PITTSBURGH — A juror in Bill Cosby’s sex assault trial said Thursday that he did not believe the testimony of accuser Andrea Constand because she willingly went alone to the entertainer’s home and brought him gifts on more than one occasion.

“She was well-coached,” he said of Constand’s two days on the witness stand. “Let’s face it: She went up to his house with a bare midriff and incense and bath salts. What the heck?”

The juror, who spoke with a Philadelphia newspaper at his home on the condition of anonymity, would not say whether he wanted to convict or acquit Cosby. But he said the seven men and five women on the panel were nearly evenly split after 52 hours of deliberations, a deadlock that prompted Montgomery County Judge Steven T. O’Neill to declare a mistrial on Saturday.

The juror was the second to offer a window into the deliberation room of the case, and his account appeared to contradict the first. That juror told ABC News on Monday that 10 of the 12 panel members were prepared to find Cosby guilty on two of the three counts against him.

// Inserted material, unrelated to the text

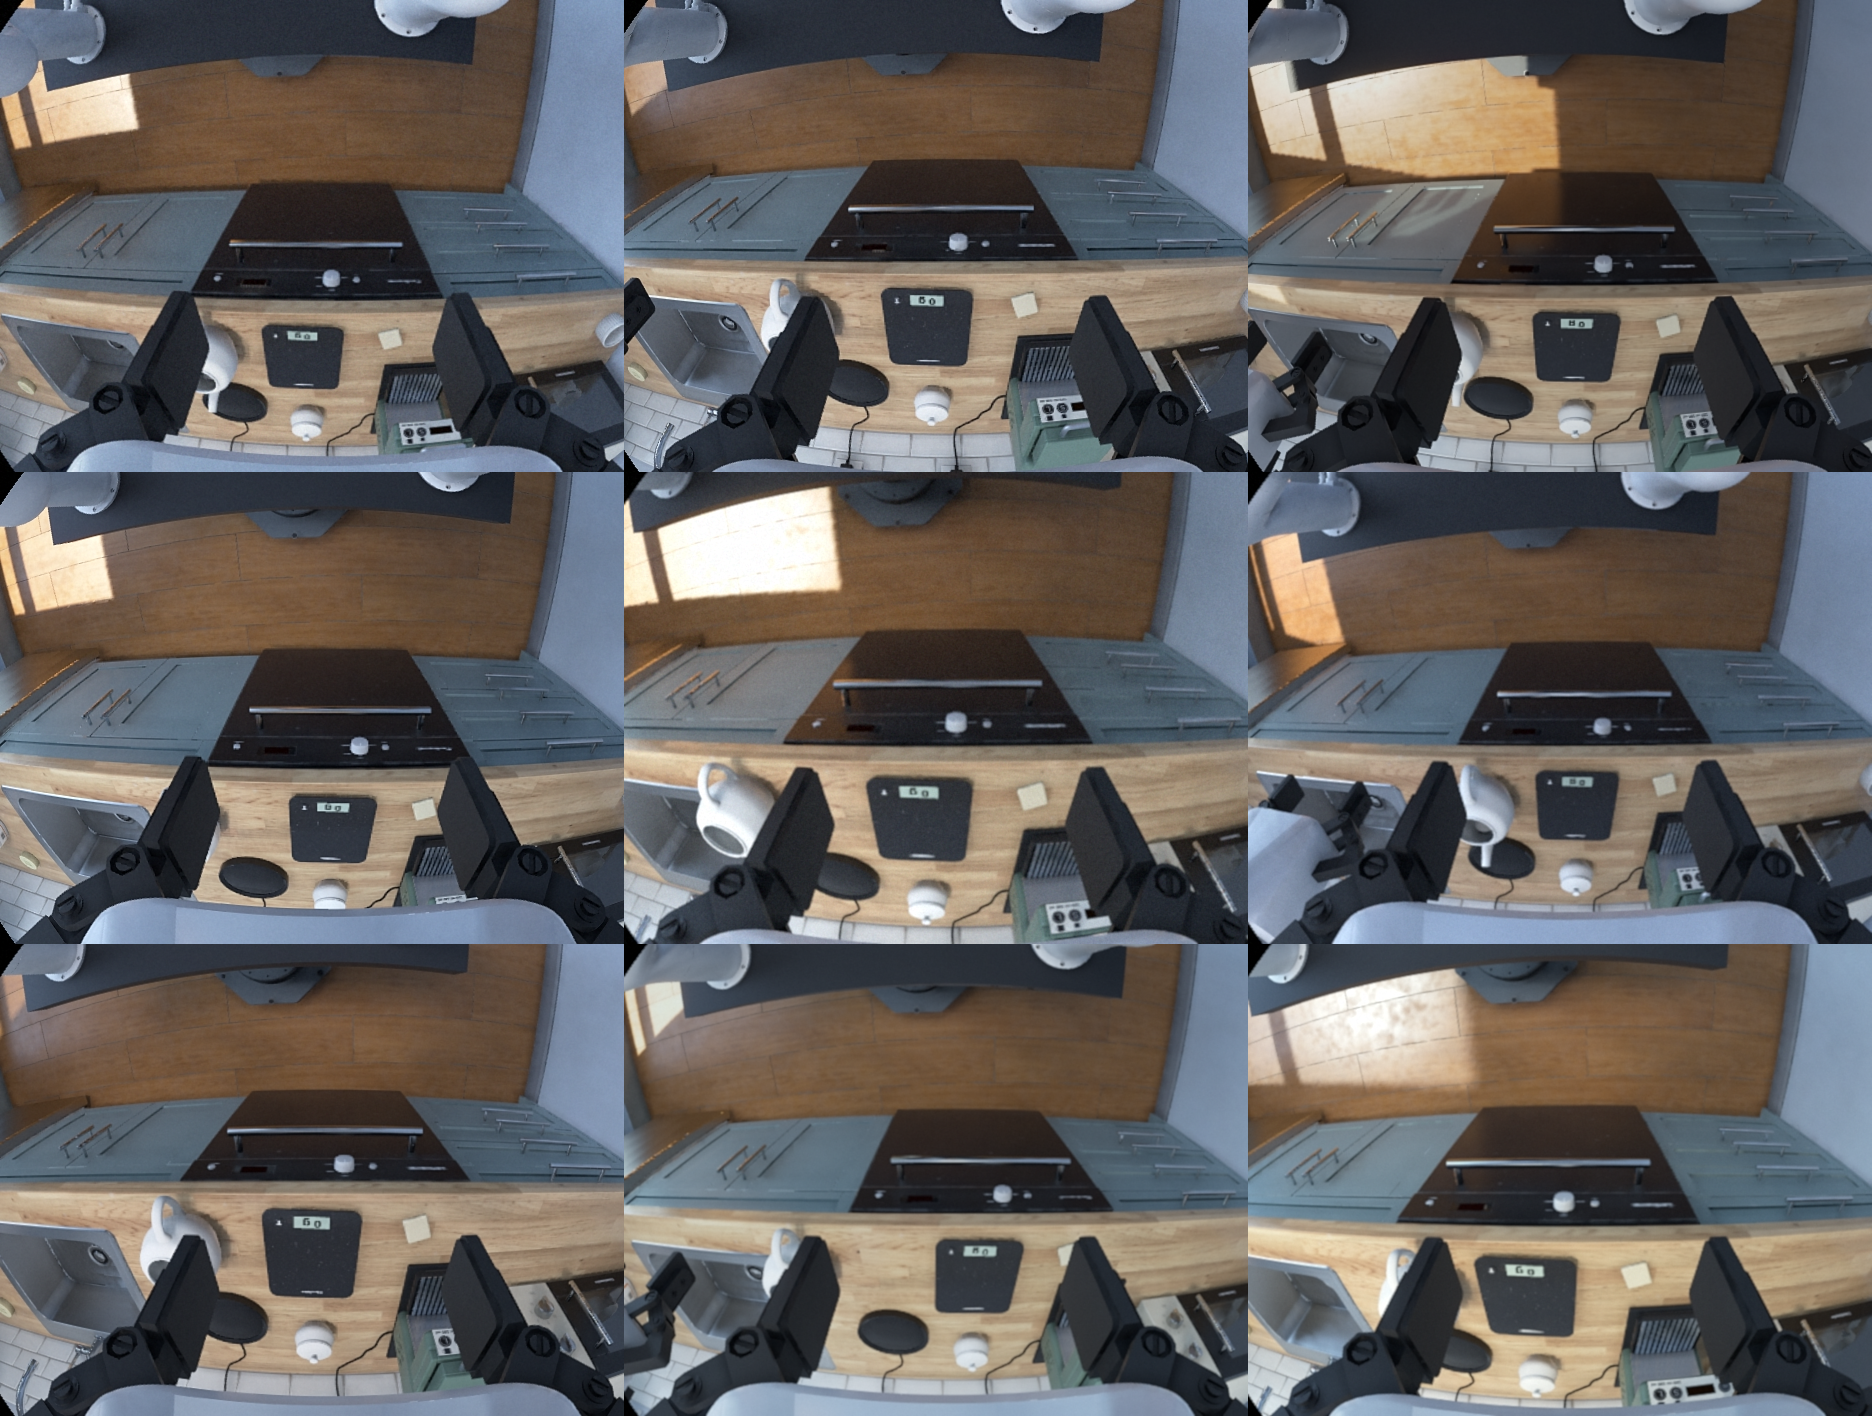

The juror who discussed the case Thursday said that at one point deep into deliberations, there had been a 10-2 vote to convict Cosby of drugging and sexually assaulting Constand, but that three panel members later changed their votes and wanted to acquit him.

He said he thought the jury failed to reach a unanimous verdict because the language describing the charges — three counts of aggravated indecent assault stemming from an incident in 2004 — was confusing and “too legal.”